There has been limited success in treating HCC using chemotherapy, and removal of the damaged parts of the liver is usually not viable. This leaves only full transplantation as a treatment option. Researchers from A*STAR, the National University of Singapore and Gleneagles Hospital, led by Antonio Bertoletti, studied the possibility of using immunotherapy—turning the body’s immune system against the tumor cells.
The researchers tested the response presented by HLA-A2—a type of human leukocyte antigen (HLA) widespread in Asian and Caucasian populations—to tumor antigens and hepatitis B virus proteins. T cells were tested from 30 hepatitis B-infected patients, 10 of whom also had cirrhosis while another 10 had HCC.

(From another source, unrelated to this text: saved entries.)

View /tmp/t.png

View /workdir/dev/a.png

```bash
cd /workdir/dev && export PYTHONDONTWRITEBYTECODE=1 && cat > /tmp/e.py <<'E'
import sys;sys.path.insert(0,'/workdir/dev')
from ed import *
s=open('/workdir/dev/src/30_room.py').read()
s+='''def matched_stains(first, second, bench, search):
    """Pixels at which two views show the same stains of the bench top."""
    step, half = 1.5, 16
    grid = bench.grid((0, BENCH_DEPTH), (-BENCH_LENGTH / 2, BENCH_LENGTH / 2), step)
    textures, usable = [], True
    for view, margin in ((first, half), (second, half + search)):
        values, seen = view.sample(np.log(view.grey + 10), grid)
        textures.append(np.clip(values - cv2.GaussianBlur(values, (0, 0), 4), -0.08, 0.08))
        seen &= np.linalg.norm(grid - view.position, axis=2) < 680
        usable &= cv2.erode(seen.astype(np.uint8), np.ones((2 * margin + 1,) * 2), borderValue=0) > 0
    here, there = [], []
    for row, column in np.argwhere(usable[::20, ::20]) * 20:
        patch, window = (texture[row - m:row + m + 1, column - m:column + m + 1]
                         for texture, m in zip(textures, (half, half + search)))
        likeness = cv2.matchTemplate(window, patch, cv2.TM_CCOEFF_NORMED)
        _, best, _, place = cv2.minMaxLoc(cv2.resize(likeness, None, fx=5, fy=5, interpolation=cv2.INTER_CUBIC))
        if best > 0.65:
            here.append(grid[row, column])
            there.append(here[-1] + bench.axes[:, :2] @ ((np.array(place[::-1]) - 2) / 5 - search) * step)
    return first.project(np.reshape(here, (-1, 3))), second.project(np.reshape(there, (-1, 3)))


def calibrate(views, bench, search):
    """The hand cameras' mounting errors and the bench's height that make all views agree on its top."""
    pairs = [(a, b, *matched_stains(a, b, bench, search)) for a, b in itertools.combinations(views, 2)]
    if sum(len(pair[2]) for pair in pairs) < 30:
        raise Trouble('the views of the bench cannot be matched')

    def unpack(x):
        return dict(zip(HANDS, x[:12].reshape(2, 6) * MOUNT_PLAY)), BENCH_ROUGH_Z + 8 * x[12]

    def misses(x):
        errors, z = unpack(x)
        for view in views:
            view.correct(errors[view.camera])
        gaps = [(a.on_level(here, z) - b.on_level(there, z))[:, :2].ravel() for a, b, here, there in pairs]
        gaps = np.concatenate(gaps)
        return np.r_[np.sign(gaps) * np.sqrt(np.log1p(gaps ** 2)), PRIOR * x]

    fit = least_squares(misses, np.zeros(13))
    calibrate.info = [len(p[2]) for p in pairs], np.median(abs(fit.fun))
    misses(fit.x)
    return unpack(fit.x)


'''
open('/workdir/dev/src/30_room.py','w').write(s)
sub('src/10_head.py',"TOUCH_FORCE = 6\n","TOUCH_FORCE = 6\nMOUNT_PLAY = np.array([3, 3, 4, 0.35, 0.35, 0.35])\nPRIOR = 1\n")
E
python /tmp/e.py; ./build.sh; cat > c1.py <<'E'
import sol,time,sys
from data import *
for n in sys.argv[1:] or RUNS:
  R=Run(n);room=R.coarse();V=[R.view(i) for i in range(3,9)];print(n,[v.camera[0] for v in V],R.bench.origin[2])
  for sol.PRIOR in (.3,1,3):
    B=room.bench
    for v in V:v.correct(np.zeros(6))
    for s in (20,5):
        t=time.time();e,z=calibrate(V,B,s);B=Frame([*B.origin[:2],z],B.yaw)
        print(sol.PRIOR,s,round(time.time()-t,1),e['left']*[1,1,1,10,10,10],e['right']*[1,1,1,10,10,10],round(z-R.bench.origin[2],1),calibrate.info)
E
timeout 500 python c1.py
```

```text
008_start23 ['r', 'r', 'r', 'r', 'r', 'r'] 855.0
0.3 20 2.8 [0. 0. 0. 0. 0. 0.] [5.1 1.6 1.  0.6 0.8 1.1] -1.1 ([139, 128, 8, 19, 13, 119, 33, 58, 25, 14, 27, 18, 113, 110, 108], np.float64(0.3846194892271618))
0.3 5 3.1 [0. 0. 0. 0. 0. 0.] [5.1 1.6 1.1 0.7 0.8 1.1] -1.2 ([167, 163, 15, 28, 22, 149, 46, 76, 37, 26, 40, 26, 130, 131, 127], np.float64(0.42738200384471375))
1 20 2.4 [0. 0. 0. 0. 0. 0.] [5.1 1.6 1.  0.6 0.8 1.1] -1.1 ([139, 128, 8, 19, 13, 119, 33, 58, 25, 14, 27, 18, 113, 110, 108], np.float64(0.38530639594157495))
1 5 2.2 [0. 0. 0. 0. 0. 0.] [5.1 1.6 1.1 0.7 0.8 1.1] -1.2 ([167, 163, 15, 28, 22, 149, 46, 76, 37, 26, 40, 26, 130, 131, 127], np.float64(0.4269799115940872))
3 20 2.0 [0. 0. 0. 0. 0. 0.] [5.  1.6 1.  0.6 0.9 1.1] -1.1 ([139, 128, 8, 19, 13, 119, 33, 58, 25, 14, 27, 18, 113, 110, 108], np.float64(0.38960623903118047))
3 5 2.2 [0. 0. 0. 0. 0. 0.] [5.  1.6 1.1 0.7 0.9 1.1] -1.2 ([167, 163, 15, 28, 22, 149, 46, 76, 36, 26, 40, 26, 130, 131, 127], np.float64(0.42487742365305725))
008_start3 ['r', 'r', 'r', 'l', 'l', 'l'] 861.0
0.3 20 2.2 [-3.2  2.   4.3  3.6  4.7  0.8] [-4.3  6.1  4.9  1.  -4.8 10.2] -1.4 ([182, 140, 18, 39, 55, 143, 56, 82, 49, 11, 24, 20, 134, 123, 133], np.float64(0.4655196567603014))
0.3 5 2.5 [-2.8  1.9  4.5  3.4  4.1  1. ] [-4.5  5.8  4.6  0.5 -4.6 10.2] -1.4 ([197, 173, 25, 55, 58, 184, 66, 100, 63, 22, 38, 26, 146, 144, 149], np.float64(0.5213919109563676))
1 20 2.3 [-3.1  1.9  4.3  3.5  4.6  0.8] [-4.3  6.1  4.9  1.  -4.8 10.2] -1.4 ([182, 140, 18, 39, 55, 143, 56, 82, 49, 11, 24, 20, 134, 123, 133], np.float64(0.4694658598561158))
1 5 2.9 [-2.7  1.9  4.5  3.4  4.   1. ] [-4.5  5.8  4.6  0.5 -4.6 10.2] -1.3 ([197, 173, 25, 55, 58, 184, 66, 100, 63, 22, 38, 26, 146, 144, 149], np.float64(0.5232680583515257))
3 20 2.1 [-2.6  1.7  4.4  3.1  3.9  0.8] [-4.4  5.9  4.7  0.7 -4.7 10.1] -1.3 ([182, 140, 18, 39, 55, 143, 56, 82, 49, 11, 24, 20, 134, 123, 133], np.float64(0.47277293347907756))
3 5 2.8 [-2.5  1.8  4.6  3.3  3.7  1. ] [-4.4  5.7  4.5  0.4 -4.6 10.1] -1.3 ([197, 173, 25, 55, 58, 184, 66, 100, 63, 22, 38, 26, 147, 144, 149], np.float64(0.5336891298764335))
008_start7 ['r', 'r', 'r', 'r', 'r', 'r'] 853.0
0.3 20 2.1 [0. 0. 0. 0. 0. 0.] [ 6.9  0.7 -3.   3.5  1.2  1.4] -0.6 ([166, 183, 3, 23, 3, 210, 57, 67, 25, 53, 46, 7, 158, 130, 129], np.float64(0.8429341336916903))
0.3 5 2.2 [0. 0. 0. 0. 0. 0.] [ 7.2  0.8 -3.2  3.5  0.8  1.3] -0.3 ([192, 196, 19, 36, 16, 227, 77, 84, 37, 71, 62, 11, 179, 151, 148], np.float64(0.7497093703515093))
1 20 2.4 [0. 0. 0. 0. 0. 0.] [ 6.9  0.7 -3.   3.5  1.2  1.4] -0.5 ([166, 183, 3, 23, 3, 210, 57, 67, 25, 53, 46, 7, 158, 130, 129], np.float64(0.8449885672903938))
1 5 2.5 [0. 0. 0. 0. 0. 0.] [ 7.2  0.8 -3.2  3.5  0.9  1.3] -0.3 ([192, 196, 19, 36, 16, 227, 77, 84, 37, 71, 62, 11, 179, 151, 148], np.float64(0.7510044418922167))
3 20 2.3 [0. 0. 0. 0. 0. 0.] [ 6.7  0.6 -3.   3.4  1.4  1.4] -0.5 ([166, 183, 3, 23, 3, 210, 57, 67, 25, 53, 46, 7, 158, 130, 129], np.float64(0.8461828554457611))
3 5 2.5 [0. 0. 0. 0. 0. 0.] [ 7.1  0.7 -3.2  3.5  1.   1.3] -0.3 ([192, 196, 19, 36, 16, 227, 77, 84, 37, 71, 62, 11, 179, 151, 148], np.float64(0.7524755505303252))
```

Most HCC patients responded to tumor antigens, and some to more than one type of antigen, whereas very few patients responded to viral proteins. However, there was evidence of T-cell exhaustion, and in the liver and tumors of the HCC patients, the researchers observed higher levels of the programmed death 1 (PD-1) receptor on T cells. The results indicate that blocking PD-1 — a receptor associated with functional exhaustion — could perhaps rescue T-cell function. In contrast, the most active tumor antigens in patients without HCC (chronic hepatitis B or cirrhosis patients) were able to stimulate a multifunctional T-cell response.
Having demonstrated that T cells can be stimulated to respond against tumor cells in patients with cirrhosis, the researchers believe that in the future it may be possible to target tumor cells in a prophylactic manner to prevent or delay progression to HCC.